Internal communication has two components. One is communicating during the planning stage of family protection to ensure that all members understand what their roles are and what is expected of them. Second is communicating during the development and resolution phases of an incident.
An interactive approach should be used during the planning stage. This is the time for negotiating what will be done by whom. All parties must agree to the plan, even if it means less than optimal tactics are agreed upon. There should be some testing of acceptance and understanding.
Pre-established short phrases, code words, or visual signals should be used during an incident to convey maximum information with minimum possibility of misunderstanding or compromise. There should be phrases or words for alerts or to initiate immediate action drills. Some couples may choose to include duress phrases in their communication protocols as well.
External communication is not to be taken for granted either. How to use your partner’s cell phone is probably not a skill best learned on the fly during an incident. The question of who will interact with the authorities in the event of an incident should be decided in advance. This is best done by the partner in the security role. Defusing the initial contact with police can prevent a victory from turning into a friendly fire tragedy. Some form of “stand down” signal by the security partner should be included in the training repertoire to indicate the arrival of the authorities or closure of the incident.

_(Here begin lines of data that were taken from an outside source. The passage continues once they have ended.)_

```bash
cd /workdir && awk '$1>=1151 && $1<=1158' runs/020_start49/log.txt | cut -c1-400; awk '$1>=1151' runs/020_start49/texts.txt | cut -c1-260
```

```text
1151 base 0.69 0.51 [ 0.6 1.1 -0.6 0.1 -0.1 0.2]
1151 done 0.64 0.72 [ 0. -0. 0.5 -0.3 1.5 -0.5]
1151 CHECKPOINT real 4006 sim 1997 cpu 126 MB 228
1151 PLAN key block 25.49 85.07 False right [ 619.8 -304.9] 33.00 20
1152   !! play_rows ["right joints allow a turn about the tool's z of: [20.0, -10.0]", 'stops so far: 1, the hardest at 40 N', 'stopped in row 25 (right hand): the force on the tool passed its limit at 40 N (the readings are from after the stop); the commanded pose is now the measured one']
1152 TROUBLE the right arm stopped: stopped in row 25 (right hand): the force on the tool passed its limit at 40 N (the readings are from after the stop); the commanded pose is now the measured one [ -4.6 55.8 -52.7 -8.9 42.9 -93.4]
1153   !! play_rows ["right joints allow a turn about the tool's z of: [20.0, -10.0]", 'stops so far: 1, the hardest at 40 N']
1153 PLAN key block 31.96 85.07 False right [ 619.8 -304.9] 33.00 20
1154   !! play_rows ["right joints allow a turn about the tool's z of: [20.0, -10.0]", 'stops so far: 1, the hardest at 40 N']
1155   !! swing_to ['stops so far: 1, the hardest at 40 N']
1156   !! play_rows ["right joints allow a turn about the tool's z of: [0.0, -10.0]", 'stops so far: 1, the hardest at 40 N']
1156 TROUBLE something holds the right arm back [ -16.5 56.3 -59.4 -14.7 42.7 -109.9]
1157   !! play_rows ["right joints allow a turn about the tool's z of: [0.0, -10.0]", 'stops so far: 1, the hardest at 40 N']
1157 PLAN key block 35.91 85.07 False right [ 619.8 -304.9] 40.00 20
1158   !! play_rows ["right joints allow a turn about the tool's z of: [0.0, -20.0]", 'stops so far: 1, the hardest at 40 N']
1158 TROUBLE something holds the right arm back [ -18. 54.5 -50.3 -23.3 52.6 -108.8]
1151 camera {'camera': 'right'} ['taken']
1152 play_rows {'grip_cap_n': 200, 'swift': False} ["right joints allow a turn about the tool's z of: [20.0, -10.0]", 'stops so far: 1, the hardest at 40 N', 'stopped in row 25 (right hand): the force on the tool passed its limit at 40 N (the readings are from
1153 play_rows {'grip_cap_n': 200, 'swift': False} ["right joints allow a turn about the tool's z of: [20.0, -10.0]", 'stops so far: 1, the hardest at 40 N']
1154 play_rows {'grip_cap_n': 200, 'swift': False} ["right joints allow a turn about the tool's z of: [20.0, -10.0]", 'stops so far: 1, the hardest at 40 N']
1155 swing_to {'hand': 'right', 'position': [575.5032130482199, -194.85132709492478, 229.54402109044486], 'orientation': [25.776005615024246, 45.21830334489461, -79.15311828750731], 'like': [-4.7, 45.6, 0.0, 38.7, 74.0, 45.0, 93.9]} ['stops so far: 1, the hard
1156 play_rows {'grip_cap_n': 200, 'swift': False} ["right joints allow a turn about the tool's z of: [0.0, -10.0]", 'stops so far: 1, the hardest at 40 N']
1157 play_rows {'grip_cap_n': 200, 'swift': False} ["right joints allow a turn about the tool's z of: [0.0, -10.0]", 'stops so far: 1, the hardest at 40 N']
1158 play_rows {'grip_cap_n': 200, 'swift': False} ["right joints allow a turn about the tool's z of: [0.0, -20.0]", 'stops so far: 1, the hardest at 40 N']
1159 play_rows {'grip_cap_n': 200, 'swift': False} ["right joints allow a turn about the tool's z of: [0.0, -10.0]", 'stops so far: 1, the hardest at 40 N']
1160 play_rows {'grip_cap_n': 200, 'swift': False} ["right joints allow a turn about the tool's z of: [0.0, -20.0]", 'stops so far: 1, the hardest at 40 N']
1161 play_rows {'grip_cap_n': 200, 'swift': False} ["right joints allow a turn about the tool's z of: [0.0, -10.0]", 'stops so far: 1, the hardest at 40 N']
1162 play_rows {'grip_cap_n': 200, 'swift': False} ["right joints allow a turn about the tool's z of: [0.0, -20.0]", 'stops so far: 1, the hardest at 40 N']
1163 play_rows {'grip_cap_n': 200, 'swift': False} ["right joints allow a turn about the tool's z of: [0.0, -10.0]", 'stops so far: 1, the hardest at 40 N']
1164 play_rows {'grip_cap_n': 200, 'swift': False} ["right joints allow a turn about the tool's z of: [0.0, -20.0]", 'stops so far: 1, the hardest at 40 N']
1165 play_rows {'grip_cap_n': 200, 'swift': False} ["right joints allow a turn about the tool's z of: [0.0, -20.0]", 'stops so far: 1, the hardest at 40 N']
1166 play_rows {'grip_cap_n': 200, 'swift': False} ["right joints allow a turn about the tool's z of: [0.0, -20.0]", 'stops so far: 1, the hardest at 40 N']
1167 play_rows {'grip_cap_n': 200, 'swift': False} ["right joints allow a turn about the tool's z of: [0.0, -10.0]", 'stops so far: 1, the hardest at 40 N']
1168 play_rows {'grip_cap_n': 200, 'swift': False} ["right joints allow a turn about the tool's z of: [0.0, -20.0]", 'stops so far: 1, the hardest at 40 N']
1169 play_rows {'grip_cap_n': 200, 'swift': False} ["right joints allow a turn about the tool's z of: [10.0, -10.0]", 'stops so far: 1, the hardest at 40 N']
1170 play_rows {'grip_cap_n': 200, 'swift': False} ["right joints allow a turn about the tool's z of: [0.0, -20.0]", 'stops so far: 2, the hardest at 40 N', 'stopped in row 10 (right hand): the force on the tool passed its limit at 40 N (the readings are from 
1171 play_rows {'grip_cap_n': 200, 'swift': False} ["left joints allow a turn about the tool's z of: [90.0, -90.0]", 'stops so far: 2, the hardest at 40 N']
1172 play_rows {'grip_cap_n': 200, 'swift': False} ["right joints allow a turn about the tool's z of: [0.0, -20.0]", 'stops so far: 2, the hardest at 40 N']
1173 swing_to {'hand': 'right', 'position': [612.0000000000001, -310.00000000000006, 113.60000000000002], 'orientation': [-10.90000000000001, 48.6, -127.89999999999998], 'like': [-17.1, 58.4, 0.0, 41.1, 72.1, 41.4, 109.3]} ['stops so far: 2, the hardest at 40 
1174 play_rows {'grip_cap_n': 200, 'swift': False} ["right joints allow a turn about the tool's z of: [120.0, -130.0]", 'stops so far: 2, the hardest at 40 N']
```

There are a number of practice drills that can increase your ability to work effectively with a partner. Some can be undertaken alone, while others should be practiced in conjunction with a partner. Inert weapons are frequently the best way to practice interactive drills, though airsoft weapons are better for some drills. A good practice game for learning to use each other’s cell phones is to exchange phones and call each other. The first one through wins.
Moving With a Loaded Firearm
In my opinion, one of the most important skills for those carrying weapons is learning to move around others with a loaded unholstered firearm. Having a Negligent Discharge into a family member or oneself would be a personal and tactical disaster. Any armed person should master the ability to avert their muzzle unconsciously any time they move around another person. Further, the armed person needs to be able to do this without endangering themselves. This doesn’t have to be done with a loaded weapon or even a real weapon. Doing the drill with a laser-equipped inert gun is an excellent way to practice this.
In the age of two-handed shooting, one-handed shooting has become severely neglected. However, any parent could be carrying a child or grandchild when an incident occurs. To practice for this, consider using a large bag of cat litter to simulate having to access your firearm and shoot while encumbered with a child. At the very least, devoting a substantial portion of your live-fire and dry-fire practice to one-handed work is appropriate for all armed parents of small children. This PDN article on one-handed shooting is worth reviewing.
Working with others on any task can be difficult. In the context of a defensive encounter, it can become incredibly complicated. Planning and practicing ahead of time can make the situation much more manageable and the outcome more favorable.